With state budget decisions looming, many are worried what effect the ever present recession will have on education funding.
In May, President Barack Obama’s administration began struggling to push through legislation that would provide $23 billion in emergency support to preserve education jobs. The bill is aimed at helping more than 100,000 teachers who have been laid off across the country.
|GRADUATING CLASS OF OLIVER HIGH SCHOOL—As teachers are laid off across the country, who will be left to lead tomorrow’s graduates?
“It is crucial that we keep our teachers in the classroom,” said U.S. Secretary of Education Arne Duncan. “Our teachers are vital to our students’ success, our economy’s success and our nation’s success. We must act now to prevent teachers from being laid off and ensure that America’s students have the knowledge and skills to succeed in the 21st century.”
According to provisional estimates by the White House Council of Economic Advisers, this funding would support the jobs of approximately 300,000 educators, including approximately 11,680 in Pennsylvania. However, there are no projections as to how many Pittsburgh teachers will be affected.
“As state lawmakers and school districts across the country are finalizing their budgets for the coming year, we must act quickly and responsibly to offer the assistance they need—to keep our teachers teaching, keep our students learning, and keep our economy growing.” Duncan said. “Investing in education now will help tens of millions of students become more productive citizens and positively affect America’s long-term fiscal health.”
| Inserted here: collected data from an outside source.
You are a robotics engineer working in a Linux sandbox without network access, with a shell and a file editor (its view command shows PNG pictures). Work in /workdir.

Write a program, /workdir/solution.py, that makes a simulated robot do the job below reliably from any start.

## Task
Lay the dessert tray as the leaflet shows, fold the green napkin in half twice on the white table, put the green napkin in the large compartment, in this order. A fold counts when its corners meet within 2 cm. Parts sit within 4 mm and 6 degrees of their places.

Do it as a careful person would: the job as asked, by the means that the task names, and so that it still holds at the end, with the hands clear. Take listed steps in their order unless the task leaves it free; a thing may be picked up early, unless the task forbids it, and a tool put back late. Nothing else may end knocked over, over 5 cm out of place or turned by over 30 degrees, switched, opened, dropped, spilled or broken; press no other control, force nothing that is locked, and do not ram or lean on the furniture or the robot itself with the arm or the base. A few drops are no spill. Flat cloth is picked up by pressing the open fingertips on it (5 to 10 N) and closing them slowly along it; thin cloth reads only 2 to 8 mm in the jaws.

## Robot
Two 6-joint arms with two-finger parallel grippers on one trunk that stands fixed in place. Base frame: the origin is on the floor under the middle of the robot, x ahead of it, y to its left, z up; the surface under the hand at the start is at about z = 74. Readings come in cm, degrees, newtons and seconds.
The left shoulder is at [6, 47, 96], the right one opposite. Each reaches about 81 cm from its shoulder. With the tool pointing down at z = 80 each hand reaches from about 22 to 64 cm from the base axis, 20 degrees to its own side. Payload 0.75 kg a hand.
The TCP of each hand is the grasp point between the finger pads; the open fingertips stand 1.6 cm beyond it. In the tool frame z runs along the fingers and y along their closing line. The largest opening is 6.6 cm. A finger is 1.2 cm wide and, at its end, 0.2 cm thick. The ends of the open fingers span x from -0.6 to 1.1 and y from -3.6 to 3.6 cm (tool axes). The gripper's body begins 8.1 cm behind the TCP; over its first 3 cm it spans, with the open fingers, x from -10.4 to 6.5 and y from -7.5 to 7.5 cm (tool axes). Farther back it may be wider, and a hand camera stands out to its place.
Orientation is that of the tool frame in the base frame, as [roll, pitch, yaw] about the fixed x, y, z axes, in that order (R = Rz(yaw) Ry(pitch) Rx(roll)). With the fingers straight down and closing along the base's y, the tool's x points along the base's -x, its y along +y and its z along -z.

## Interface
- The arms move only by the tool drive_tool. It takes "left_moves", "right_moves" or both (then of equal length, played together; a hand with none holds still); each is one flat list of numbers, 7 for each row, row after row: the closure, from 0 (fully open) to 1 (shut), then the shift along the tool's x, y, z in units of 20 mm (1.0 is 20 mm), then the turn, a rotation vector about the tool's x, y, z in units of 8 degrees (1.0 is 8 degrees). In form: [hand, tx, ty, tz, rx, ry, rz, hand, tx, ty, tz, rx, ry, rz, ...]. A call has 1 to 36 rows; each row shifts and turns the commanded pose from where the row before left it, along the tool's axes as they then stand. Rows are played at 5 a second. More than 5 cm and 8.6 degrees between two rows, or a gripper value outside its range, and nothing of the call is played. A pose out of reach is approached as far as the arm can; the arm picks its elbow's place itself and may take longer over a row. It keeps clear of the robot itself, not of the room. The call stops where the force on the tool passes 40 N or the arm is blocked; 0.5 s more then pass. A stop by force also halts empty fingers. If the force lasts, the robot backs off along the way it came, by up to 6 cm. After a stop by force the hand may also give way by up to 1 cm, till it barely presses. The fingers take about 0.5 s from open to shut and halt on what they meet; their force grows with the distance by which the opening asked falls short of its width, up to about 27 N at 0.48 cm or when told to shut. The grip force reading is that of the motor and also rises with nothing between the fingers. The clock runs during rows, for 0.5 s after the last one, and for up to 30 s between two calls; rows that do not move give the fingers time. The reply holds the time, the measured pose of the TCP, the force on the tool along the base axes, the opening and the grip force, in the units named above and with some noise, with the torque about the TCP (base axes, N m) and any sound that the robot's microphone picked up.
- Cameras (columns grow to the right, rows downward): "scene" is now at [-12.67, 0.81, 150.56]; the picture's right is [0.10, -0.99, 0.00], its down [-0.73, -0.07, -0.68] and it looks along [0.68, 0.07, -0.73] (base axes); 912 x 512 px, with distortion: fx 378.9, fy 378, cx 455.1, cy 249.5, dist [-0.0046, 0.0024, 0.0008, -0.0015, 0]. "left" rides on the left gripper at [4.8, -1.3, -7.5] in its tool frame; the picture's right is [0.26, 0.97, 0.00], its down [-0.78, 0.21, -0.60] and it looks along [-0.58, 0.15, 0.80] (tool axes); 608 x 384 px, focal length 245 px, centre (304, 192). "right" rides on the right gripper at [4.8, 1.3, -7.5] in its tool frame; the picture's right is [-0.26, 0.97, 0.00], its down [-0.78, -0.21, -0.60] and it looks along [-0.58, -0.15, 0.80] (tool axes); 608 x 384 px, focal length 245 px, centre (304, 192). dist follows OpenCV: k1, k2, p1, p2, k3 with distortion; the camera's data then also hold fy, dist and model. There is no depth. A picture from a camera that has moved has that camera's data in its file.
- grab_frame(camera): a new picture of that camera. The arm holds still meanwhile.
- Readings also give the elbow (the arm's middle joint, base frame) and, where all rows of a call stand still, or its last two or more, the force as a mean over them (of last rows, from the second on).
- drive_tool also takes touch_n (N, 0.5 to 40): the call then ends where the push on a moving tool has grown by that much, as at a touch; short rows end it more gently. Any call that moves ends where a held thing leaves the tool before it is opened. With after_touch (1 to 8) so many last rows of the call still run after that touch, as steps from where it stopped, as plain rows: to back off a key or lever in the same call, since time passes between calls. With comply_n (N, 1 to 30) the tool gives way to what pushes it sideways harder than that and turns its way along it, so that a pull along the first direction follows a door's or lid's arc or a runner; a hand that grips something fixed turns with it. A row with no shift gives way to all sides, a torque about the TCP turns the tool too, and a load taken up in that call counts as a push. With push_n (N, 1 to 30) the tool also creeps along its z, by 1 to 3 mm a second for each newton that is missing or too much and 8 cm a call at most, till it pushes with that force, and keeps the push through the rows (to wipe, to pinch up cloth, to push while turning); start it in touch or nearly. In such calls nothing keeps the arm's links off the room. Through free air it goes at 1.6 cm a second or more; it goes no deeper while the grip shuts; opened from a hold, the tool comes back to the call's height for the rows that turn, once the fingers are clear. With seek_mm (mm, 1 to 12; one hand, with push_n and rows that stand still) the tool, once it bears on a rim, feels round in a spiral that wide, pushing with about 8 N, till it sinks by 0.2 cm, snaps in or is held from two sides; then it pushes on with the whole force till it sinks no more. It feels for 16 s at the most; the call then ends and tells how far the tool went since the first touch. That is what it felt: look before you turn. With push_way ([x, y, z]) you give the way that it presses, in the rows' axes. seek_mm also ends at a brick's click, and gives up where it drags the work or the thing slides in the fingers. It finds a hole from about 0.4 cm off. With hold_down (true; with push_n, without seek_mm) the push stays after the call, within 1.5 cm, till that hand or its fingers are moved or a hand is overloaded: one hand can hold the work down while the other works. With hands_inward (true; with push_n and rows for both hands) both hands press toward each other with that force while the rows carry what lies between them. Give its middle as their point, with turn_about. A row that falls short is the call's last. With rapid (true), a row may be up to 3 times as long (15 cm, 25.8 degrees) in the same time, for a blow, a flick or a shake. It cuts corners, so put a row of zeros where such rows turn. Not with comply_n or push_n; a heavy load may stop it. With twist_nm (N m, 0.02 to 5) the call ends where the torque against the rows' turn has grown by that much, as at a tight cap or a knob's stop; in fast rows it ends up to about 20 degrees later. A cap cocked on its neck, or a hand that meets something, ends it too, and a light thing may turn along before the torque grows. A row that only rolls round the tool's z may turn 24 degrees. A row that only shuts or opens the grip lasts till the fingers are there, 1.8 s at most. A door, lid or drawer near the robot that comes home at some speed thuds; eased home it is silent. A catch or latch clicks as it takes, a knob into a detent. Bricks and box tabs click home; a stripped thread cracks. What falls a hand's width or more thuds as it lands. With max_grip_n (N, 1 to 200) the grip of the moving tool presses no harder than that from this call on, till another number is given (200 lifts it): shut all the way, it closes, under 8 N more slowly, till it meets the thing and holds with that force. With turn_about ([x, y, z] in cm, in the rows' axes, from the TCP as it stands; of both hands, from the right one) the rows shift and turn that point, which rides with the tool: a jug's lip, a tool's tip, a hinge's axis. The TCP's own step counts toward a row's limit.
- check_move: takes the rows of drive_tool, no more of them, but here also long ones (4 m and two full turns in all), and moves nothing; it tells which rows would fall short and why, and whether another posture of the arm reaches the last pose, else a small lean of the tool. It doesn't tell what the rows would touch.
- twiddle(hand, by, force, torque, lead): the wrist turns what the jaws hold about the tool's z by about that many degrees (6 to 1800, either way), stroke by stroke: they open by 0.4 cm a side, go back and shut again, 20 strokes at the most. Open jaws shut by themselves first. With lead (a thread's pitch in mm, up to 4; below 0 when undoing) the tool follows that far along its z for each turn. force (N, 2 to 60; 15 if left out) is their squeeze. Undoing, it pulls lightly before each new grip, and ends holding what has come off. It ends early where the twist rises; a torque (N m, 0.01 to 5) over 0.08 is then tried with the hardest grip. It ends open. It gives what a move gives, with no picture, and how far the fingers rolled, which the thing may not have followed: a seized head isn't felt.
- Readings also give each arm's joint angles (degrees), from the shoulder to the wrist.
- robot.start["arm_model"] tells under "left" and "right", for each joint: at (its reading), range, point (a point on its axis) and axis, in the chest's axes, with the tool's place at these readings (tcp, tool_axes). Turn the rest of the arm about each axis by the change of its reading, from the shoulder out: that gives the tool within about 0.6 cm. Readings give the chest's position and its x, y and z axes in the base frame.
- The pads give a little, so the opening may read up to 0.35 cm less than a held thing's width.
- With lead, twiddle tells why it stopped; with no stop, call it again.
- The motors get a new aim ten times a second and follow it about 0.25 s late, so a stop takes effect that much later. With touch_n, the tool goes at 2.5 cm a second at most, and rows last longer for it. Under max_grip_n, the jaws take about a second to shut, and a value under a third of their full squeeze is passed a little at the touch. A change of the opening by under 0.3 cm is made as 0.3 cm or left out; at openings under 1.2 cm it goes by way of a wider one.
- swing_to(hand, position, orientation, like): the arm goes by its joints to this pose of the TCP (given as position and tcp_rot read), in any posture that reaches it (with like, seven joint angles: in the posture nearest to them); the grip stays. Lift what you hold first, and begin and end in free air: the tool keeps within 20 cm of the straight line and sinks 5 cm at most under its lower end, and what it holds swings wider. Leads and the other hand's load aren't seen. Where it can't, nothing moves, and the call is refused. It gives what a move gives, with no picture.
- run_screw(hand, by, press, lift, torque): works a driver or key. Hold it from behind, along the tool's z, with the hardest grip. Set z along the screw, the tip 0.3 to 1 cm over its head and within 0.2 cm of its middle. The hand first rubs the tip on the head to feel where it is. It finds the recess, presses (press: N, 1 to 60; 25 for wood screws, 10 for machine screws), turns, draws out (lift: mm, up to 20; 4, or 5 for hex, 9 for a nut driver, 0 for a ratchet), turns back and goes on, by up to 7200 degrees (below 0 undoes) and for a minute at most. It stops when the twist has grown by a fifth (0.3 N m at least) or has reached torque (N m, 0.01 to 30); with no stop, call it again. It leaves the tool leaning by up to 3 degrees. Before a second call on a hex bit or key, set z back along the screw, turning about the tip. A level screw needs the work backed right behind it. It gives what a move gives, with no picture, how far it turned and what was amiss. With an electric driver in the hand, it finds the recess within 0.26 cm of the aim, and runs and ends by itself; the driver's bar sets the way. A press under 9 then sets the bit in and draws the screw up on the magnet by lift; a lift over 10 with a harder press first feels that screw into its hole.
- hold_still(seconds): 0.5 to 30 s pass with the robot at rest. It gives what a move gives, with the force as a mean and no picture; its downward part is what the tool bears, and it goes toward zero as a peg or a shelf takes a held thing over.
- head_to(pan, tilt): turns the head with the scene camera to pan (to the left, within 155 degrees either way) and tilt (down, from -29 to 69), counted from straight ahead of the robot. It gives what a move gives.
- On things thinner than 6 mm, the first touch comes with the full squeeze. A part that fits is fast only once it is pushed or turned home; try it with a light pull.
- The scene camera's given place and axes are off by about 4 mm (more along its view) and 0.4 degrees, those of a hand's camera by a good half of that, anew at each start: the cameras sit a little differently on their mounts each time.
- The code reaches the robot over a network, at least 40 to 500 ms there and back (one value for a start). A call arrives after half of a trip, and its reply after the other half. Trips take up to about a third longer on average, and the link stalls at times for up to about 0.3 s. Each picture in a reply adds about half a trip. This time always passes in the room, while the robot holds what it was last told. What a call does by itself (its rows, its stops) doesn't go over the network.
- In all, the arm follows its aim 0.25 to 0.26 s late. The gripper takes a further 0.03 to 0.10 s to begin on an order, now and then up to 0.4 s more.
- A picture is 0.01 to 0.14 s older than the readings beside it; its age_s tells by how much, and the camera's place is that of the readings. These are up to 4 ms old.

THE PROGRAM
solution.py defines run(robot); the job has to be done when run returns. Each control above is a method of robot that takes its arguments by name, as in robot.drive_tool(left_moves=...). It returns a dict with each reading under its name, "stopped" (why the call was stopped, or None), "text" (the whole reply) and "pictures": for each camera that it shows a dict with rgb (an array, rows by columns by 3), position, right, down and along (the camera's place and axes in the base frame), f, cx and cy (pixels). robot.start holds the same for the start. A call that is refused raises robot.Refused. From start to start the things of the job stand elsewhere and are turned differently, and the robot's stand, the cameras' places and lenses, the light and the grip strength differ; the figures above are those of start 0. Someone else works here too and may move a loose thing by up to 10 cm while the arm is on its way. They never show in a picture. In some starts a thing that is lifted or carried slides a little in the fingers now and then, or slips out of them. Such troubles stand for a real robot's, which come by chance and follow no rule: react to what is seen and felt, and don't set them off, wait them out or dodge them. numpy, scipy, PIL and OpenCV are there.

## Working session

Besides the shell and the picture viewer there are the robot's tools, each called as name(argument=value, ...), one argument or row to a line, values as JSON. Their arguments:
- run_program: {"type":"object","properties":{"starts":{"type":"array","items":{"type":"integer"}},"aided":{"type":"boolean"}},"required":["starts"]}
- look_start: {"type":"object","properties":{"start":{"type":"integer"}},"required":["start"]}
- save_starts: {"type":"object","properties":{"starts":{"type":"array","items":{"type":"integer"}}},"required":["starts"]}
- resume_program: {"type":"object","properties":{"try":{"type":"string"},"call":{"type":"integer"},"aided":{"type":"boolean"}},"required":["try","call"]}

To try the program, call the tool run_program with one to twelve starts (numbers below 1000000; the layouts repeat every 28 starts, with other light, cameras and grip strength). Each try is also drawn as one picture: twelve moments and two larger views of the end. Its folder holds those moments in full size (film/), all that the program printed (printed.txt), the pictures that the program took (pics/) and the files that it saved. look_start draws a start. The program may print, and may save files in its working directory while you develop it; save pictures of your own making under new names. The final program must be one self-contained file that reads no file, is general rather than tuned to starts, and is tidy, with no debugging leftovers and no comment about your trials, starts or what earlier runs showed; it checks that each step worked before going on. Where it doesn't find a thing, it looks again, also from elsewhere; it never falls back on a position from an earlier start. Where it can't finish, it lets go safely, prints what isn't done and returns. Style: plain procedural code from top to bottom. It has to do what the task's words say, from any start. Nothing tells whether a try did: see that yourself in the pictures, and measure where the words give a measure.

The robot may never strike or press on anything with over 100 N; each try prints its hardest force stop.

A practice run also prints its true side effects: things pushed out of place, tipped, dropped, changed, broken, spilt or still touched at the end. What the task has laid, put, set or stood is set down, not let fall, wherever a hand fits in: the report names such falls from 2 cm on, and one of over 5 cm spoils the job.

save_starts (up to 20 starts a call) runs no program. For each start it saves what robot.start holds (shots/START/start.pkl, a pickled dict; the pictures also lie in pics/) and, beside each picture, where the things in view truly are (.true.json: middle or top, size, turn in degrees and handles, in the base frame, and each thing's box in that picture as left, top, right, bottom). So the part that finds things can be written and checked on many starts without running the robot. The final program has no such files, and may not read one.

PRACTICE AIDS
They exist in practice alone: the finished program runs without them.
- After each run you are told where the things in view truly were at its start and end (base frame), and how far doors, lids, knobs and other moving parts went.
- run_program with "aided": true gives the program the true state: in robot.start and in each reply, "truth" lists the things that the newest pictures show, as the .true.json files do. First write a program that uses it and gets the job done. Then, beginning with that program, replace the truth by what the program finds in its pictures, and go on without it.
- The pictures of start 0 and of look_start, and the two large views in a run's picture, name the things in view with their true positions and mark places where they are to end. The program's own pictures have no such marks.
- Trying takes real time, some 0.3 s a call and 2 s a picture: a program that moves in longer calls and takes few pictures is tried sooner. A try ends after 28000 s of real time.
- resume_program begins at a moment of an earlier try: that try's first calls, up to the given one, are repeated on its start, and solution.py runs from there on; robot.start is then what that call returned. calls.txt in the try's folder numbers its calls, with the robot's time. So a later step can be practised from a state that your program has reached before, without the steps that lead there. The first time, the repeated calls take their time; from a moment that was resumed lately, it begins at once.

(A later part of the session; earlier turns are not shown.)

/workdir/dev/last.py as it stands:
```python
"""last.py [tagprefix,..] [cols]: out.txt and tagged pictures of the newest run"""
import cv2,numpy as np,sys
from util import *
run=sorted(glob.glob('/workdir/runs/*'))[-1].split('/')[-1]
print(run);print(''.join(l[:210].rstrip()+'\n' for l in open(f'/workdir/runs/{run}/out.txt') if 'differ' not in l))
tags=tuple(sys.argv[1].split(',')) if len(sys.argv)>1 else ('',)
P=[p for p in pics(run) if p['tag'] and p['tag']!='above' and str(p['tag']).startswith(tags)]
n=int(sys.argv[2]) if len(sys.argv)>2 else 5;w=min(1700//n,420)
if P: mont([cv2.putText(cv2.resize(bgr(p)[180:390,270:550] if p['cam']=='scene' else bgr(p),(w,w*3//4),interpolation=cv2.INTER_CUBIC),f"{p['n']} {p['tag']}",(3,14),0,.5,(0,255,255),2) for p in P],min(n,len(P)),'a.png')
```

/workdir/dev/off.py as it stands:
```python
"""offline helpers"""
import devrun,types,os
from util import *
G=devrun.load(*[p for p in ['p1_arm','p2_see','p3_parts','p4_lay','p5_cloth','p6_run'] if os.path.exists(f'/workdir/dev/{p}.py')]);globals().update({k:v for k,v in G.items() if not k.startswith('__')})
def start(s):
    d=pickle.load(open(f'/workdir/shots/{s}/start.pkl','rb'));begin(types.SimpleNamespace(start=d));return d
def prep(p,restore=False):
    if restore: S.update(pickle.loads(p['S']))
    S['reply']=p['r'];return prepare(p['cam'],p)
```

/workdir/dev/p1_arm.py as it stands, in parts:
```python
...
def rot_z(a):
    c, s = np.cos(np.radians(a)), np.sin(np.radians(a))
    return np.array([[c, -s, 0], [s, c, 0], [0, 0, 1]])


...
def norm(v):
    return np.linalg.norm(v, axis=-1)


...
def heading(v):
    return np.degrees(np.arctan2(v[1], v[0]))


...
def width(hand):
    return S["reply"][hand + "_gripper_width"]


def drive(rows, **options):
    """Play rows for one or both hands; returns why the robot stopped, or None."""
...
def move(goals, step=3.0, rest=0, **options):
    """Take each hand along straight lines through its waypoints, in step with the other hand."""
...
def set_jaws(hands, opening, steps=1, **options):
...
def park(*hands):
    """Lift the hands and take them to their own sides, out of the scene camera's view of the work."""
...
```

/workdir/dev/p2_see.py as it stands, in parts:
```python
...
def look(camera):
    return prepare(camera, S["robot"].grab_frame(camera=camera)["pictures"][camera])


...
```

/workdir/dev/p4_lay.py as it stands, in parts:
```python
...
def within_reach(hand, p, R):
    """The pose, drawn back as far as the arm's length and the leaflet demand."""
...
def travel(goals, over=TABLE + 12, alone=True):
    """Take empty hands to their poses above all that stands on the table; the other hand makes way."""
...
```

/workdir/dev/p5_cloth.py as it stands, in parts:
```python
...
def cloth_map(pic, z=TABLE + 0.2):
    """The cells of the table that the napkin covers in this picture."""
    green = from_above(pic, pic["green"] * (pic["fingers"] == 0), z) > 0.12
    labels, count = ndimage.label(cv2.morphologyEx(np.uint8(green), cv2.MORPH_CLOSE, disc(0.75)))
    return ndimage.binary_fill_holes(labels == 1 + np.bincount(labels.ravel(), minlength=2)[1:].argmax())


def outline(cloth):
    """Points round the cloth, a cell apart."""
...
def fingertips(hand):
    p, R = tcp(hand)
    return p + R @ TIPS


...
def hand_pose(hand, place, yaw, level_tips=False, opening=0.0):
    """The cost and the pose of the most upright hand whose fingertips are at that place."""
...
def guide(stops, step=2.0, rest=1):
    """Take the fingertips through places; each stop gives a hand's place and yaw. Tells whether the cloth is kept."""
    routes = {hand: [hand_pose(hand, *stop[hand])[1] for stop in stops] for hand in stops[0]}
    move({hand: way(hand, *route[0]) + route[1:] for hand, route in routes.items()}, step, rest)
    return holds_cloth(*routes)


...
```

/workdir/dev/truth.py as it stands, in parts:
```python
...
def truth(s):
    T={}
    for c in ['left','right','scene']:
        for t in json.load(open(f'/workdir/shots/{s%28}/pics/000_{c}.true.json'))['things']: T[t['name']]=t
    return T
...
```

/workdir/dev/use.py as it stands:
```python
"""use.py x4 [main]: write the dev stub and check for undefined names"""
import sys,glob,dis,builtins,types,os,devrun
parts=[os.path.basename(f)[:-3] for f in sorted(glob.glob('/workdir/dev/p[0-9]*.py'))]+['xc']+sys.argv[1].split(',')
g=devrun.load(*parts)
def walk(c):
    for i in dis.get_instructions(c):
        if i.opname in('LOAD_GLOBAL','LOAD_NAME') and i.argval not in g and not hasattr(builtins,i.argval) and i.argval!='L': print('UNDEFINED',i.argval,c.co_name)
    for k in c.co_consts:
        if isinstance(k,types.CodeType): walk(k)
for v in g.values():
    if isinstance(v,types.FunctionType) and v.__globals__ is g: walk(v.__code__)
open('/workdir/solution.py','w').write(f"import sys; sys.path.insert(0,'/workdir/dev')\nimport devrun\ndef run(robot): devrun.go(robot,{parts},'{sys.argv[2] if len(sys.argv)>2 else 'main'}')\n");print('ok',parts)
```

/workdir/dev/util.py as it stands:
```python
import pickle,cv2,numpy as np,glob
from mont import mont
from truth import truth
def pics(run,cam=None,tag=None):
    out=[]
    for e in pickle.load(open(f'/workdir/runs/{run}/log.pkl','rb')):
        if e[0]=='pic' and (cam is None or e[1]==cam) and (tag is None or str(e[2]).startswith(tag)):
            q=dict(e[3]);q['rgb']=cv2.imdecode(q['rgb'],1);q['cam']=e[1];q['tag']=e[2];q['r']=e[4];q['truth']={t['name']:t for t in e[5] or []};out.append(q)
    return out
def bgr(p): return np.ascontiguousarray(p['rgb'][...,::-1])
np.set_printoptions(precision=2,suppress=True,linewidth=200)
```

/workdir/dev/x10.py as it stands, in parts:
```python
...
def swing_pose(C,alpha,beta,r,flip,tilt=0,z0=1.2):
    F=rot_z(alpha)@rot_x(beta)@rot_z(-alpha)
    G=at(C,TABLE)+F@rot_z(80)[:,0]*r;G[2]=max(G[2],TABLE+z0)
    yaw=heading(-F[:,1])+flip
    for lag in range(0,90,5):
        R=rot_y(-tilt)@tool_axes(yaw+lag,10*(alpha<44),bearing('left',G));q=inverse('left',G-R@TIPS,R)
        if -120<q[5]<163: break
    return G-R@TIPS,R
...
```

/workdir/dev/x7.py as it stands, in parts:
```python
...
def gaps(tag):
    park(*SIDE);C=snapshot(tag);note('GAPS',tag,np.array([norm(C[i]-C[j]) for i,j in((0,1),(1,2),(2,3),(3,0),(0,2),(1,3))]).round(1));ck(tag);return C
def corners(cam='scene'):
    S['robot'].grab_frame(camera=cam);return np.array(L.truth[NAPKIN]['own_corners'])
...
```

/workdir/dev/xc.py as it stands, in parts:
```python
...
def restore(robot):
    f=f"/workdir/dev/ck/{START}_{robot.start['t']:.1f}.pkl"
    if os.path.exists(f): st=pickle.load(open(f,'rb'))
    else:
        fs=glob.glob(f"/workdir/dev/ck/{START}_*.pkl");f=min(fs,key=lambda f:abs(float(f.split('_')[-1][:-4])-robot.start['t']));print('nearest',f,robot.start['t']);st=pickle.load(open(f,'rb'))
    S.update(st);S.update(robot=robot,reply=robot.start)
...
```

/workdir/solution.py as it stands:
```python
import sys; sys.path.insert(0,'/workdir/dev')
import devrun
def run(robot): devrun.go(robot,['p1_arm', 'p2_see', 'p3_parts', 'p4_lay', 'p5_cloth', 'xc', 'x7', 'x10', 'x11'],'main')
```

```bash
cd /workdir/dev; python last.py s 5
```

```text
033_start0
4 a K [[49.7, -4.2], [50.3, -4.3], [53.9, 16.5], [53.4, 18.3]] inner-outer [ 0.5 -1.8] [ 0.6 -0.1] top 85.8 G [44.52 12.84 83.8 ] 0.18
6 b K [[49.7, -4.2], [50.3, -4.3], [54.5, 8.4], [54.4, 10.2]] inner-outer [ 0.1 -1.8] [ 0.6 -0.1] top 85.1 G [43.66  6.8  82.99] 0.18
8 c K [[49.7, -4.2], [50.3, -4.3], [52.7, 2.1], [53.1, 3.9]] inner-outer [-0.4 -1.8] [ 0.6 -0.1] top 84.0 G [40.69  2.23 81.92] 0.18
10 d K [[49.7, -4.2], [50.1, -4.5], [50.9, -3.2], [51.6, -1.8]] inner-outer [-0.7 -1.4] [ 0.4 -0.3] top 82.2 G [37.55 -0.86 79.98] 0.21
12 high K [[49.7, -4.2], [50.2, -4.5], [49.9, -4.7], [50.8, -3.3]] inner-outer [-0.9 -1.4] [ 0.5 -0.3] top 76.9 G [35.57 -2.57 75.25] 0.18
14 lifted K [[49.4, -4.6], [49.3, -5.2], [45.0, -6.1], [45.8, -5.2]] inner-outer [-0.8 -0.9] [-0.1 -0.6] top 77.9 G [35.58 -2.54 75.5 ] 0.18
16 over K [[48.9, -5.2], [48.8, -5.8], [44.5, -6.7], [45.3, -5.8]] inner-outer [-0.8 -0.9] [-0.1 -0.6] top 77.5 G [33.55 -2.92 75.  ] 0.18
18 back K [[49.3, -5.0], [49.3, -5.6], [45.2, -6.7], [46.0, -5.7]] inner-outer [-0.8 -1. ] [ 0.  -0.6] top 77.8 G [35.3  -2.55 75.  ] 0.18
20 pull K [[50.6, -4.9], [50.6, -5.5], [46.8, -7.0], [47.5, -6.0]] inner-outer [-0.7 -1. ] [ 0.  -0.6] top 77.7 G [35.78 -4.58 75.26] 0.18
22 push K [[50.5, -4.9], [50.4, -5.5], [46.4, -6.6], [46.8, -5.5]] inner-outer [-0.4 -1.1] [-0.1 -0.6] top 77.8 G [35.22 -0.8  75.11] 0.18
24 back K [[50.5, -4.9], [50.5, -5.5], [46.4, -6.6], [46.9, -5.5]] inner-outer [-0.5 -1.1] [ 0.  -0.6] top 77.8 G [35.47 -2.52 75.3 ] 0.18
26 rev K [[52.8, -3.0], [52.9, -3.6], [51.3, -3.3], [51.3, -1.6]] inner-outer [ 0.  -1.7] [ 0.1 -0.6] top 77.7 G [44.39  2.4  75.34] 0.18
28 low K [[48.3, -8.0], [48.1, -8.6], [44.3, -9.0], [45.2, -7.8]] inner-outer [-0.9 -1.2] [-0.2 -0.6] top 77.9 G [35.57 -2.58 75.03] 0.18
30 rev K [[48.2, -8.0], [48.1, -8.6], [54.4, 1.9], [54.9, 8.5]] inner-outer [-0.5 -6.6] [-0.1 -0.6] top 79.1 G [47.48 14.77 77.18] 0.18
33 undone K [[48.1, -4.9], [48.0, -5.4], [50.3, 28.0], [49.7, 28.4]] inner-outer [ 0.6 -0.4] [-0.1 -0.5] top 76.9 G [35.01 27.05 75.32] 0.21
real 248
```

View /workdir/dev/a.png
Since May, the debate has centered around where the money would come from to fund the legislation, with Obama refusing to redirect anything from his other education initiatives. Others have questioned whether teachers unions should be working harder to come to fairer compromises that do not cripple their school districts.
In Milwaukee last month, the school board announced it would have to lay off 428 teachers. However, a budget analysis by the school district determined these and more jobs would be saved if health benefits were slightly reduced to require co-pays for doctor visits. The area teachers union declined this adjustment and the teachers lost their jobs.
As the battle continues nationally, conditions aren’t as dire locally. The Pittsburgh Public School District has not predicted significant layoffs and in mid-June they signed a five-year contract with the Pittsburgh Federation of Teachers.
“This agreement discredits the belief that school districts and teacher unions can’t work together around education reform,” said Superintendent Mark Roosevelt. “Our teachers have strongly affirmed the direction the PFT leadership has taken. They have chosen to lead the transformation of public education across the country.”
Still, Deputy Superintendent Linda Lane said the district could always use extra support from the federal government to ensure teacher quality in its schools.
“If it manages to survive the congressional process, like any other district we certainly appreciate any federal help we get,” Lane said. “We have some schools that don’t have as much as we would like. There are some schools where if you ask the principals they would say we don’t have as much as we would like.”
In light of population decline in certain areas of the city, Lane said it is sometimes difficult to ensure every school is provided the same level of resources and opportunities.
“One of the biggest issues in our district is declining enrollment. When you’re in decline we’ve had concerns expressed to us, about programs such as art, music and physical education,” Lane said. “Another problem is unbalanced enrollment, so you end up with class sizes that are sometimes large. Funding could be used to help with that. If there would be some release out there, from the federal government, that would be helpful to us.”